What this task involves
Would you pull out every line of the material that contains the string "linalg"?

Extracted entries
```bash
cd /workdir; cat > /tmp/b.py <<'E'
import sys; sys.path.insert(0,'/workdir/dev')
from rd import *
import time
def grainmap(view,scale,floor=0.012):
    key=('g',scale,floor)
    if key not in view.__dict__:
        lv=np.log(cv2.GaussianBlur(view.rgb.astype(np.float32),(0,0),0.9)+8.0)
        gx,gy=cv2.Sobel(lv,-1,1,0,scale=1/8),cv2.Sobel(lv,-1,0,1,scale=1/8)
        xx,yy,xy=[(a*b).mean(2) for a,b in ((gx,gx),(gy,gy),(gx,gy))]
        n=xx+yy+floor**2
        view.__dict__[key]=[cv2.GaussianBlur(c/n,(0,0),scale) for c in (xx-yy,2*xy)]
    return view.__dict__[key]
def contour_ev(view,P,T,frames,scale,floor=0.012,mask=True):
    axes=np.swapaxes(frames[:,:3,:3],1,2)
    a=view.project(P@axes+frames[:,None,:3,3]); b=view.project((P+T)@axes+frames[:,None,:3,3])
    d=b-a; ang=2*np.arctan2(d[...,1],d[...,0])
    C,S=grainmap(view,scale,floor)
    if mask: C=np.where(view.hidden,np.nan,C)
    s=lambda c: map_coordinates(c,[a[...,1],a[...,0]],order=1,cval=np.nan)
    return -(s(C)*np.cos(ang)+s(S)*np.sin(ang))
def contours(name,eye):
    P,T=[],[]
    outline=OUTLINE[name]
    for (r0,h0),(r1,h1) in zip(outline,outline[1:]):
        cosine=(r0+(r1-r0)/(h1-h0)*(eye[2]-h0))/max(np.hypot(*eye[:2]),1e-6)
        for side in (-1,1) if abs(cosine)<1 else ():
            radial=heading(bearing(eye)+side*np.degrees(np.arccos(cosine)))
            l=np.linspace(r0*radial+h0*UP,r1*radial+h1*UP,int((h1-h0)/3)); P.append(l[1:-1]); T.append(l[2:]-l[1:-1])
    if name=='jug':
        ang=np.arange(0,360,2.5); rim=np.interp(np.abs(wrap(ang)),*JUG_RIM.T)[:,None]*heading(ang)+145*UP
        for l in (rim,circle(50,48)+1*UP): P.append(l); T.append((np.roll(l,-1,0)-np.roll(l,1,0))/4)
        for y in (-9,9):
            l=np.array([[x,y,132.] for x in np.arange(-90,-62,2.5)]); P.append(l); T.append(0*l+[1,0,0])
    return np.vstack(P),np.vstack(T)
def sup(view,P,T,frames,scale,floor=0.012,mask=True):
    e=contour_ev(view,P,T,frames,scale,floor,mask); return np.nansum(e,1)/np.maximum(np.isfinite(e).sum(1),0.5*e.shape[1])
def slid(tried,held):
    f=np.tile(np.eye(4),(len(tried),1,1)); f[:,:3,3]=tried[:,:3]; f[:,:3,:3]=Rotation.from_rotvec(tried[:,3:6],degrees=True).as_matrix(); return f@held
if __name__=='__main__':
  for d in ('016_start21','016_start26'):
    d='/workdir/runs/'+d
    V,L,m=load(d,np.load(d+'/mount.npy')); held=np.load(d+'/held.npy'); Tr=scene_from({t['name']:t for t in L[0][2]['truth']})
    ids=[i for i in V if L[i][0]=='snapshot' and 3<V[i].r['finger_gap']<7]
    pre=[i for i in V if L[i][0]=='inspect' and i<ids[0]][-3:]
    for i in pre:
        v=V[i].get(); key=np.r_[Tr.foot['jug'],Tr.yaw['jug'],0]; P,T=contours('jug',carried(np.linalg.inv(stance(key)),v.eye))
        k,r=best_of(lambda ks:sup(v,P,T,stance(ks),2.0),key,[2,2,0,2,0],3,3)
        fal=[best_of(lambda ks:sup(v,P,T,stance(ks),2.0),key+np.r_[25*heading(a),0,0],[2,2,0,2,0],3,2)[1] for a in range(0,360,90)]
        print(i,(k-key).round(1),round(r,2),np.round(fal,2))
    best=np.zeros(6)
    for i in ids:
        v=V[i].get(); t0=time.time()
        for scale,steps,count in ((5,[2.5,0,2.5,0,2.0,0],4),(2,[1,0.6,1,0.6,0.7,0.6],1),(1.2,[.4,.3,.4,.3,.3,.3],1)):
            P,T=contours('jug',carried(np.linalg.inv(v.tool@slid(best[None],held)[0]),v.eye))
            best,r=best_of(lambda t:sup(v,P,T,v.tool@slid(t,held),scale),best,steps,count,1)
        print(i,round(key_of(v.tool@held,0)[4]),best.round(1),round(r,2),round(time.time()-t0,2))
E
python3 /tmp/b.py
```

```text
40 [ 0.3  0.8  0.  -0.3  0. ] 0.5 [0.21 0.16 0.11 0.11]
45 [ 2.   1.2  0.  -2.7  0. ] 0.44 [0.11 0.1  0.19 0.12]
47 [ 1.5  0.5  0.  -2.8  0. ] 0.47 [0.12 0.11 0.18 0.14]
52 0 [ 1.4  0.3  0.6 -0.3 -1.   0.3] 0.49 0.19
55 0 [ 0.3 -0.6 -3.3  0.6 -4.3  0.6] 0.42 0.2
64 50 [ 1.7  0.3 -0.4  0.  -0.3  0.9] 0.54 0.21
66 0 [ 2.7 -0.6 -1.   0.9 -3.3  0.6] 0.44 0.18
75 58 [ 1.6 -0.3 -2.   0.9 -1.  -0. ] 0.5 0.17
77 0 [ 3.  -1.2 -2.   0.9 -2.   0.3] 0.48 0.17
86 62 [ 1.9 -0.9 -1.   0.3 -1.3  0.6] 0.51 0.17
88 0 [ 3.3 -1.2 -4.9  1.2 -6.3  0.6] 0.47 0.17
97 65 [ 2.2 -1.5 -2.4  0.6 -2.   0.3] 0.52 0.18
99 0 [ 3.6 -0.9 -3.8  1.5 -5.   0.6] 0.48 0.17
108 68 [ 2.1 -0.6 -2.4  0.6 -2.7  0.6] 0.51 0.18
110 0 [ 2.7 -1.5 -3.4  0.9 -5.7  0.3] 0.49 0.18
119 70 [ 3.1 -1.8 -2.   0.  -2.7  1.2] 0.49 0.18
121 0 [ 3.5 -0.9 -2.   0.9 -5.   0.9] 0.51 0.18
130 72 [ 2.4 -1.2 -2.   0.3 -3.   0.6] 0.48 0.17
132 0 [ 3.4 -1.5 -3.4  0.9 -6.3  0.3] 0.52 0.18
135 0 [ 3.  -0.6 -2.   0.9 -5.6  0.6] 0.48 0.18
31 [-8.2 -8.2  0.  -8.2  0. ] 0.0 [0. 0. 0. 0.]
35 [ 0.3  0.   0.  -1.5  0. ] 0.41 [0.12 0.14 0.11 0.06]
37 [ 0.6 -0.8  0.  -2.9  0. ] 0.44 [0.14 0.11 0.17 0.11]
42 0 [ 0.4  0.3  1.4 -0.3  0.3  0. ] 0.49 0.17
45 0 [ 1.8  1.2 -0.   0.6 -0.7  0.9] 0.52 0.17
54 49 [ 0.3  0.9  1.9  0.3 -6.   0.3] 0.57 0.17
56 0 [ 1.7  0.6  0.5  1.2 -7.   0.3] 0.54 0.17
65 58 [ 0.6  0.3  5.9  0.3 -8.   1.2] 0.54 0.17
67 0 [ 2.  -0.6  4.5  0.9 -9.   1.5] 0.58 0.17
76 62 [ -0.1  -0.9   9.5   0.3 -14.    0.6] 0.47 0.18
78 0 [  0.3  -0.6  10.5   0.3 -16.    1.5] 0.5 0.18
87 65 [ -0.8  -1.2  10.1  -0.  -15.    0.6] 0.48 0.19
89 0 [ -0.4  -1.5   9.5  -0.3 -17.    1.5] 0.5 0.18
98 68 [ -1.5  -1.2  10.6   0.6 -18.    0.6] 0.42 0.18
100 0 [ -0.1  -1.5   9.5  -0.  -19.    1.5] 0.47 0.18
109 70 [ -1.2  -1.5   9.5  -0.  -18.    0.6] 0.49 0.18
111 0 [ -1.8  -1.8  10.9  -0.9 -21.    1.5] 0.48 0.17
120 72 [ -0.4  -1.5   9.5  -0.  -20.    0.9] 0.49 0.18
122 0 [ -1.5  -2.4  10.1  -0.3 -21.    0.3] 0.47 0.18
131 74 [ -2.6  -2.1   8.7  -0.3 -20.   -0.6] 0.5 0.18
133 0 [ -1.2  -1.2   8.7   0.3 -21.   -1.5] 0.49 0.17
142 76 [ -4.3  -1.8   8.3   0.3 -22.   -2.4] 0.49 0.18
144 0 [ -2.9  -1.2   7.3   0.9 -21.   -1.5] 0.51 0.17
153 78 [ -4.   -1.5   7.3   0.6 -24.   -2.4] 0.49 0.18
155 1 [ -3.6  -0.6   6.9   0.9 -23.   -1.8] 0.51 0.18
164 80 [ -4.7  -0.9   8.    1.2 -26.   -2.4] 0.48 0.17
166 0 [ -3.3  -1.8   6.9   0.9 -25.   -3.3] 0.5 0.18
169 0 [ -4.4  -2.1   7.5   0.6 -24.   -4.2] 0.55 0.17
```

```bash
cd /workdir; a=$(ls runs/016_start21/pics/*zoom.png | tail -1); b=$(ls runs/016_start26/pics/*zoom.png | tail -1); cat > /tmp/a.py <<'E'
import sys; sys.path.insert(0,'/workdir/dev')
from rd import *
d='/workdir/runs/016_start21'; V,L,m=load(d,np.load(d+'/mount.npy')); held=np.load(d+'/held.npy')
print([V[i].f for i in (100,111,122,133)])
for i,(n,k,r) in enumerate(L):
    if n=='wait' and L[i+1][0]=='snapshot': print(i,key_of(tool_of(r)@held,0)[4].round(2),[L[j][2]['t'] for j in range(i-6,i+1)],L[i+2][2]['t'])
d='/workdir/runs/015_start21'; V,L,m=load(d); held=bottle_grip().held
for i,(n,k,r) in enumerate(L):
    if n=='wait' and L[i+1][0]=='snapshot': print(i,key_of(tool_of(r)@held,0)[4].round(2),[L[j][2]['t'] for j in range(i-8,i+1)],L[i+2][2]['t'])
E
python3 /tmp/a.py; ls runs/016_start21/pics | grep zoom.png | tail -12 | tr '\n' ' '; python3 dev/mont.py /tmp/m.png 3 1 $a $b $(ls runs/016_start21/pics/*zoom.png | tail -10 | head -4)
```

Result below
        v=V[i].get(); key=np.r_[Tr.foot['jug'],Tr.yaw['jug'],0]; P,T=contours('jug',carried(np.linalg.inv(stance(key)),v.eye))
            P,T=contours('jug',carried(np.linalg.inv(v.tool@slid(best[None],held)[0]),v.eye))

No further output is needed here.